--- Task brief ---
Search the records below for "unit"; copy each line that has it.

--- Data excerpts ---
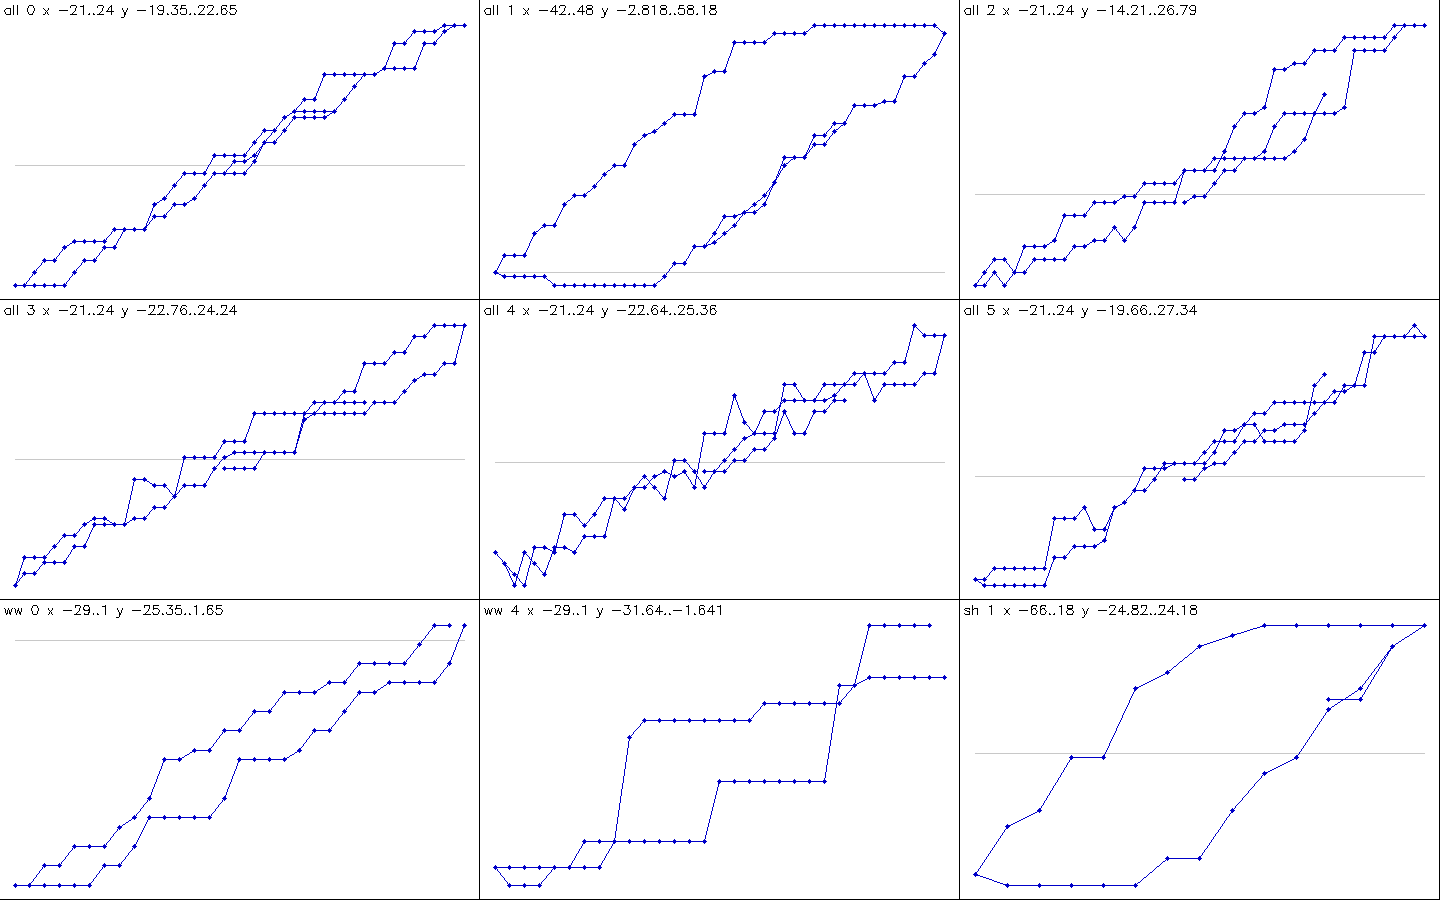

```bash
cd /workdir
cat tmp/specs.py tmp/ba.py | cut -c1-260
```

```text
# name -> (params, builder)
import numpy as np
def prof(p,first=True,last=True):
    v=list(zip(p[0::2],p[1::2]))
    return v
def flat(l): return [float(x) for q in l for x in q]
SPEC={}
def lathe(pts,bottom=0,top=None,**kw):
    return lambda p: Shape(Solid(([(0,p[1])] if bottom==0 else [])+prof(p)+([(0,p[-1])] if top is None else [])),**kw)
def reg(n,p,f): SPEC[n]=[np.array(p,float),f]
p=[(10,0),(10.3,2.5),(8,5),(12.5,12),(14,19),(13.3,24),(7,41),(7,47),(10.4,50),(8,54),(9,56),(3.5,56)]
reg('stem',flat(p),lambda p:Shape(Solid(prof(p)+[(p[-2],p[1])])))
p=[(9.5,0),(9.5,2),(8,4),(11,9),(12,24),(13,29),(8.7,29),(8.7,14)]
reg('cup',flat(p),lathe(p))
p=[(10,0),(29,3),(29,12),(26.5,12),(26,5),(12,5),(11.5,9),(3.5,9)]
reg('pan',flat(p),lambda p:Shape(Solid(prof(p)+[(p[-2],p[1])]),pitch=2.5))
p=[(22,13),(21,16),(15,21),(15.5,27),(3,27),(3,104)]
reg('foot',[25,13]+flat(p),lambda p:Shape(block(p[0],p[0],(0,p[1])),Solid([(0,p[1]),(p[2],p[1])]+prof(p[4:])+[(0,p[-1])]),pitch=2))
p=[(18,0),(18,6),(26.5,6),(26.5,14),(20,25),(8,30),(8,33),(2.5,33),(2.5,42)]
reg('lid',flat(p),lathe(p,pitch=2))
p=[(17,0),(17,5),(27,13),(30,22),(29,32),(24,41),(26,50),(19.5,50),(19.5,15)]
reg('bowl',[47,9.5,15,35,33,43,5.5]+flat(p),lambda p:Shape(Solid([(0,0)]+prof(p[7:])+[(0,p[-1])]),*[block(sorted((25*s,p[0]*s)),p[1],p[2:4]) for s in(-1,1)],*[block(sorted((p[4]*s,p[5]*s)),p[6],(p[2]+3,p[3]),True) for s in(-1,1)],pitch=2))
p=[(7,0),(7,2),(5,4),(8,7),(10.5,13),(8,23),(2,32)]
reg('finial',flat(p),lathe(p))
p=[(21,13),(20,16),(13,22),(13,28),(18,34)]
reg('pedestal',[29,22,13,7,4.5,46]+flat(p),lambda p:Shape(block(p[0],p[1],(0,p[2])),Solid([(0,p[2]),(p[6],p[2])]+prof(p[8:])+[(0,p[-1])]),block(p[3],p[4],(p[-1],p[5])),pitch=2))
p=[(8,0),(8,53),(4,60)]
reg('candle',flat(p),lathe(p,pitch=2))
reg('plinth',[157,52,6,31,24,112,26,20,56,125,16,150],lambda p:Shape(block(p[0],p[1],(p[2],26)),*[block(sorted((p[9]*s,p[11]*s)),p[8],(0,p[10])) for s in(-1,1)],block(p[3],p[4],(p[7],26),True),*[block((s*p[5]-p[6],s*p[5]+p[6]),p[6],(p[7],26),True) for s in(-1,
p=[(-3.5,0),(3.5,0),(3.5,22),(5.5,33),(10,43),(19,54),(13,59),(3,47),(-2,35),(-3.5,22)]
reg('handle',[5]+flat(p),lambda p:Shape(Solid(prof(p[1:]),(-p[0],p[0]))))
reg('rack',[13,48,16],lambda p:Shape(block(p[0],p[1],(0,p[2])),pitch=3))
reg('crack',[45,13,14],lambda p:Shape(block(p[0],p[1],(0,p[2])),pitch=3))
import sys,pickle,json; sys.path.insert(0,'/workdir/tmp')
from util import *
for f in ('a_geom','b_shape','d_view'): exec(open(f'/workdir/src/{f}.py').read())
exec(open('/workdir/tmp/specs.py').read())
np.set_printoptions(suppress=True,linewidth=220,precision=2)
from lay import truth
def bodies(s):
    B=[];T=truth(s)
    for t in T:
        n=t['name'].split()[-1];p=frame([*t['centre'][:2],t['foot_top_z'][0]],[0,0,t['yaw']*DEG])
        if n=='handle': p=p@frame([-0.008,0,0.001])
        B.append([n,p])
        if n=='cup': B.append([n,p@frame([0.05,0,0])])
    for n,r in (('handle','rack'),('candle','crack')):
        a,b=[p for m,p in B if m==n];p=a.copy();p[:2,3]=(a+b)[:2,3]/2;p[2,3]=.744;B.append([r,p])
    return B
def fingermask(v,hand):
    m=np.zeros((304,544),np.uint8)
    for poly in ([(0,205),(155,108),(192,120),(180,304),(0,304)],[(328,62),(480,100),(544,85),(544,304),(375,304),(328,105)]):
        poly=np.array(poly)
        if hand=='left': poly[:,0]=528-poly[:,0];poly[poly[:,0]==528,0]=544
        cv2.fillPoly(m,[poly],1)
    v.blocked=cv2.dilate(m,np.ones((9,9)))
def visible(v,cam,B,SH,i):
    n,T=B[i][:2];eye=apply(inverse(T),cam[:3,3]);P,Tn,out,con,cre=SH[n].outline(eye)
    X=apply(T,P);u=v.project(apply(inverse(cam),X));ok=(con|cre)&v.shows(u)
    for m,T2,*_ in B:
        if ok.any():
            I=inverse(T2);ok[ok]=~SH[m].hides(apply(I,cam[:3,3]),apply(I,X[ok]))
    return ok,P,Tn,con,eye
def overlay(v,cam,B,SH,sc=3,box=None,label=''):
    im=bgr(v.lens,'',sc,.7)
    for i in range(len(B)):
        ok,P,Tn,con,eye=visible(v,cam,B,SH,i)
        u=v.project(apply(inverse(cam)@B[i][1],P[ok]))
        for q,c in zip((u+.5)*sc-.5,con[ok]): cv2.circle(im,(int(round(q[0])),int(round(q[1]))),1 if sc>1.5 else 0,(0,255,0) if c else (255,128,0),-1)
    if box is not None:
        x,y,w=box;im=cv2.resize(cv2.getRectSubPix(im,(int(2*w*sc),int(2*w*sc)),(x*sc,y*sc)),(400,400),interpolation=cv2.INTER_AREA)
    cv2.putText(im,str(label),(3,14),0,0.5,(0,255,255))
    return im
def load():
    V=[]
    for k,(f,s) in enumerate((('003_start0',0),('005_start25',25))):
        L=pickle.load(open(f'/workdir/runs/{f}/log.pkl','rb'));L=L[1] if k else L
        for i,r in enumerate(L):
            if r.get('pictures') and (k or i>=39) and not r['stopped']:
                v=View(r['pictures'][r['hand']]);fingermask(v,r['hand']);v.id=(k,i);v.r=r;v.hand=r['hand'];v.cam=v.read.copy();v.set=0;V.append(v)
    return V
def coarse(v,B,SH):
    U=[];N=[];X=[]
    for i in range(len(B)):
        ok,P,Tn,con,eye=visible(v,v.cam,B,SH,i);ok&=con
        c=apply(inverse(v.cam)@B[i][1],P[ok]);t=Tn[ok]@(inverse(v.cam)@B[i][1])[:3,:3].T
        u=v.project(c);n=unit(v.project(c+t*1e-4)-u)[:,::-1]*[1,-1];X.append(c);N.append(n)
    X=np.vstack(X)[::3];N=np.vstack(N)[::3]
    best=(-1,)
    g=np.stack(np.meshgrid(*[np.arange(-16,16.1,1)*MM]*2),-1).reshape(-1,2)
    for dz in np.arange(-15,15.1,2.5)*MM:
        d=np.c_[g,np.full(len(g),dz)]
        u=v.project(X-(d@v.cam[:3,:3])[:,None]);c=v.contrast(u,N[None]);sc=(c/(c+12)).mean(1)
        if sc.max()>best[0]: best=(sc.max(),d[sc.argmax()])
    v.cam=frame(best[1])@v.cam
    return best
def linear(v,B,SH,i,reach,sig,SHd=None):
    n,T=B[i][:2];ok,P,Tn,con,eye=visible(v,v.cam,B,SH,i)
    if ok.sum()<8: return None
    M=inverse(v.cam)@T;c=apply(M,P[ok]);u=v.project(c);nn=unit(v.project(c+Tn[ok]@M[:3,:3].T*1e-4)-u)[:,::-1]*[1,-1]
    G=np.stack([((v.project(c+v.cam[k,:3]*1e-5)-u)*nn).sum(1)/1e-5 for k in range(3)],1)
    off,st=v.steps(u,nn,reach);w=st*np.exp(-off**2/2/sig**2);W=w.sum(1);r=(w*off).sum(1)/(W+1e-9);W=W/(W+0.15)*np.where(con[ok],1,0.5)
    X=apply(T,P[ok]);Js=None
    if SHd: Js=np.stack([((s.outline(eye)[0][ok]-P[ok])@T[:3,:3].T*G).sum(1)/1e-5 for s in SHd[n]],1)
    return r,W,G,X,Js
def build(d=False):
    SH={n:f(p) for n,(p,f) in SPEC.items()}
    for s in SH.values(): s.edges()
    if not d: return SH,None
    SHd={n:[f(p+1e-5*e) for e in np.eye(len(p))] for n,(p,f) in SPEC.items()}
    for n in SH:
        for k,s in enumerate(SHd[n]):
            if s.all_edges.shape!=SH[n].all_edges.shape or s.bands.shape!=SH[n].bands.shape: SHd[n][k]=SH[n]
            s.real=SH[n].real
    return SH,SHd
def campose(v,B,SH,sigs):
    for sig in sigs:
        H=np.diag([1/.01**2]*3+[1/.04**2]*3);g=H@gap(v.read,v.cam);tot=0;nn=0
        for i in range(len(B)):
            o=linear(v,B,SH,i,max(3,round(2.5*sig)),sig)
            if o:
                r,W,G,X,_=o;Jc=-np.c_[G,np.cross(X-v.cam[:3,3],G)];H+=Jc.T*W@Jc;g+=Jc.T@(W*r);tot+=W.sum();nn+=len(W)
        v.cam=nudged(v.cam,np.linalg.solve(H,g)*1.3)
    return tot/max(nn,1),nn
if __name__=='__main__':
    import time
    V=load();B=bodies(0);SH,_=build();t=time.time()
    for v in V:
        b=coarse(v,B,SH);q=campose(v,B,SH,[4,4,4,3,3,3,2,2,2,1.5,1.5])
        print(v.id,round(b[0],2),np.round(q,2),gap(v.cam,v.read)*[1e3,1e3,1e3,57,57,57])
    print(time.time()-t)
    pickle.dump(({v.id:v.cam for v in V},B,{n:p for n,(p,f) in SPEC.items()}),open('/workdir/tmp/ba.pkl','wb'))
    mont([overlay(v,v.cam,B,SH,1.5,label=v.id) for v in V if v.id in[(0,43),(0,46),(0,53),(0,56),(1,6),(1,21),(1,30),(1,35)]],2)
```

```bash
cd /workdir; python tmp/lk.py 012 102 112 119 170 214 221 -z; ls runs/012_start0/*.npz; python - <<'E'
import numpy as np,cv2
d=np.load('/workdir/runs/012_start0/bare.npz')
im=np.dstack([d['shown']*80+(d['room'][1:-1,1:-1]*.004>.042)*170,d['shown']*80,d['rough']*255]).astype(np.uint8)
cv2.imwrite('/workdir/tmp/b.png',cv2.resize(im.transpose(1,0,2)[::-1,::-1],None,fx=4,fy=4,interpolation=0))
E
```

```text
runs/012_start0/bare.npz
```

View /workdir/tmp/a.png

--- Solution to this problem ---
        u=v.project(c);n=unit(v.project(c+t*1e-4)-u)[:,::-1]*[1,-1];X.append(c);N.append(n)
    M=inverse(v.cam)@T;c=apply(M,P[ok]);u=v.project(c);nn=unit(v.project(c+Tn[ok]@M[:3,:3].T*1e-4)-u)[:,::-1]*[1,-1]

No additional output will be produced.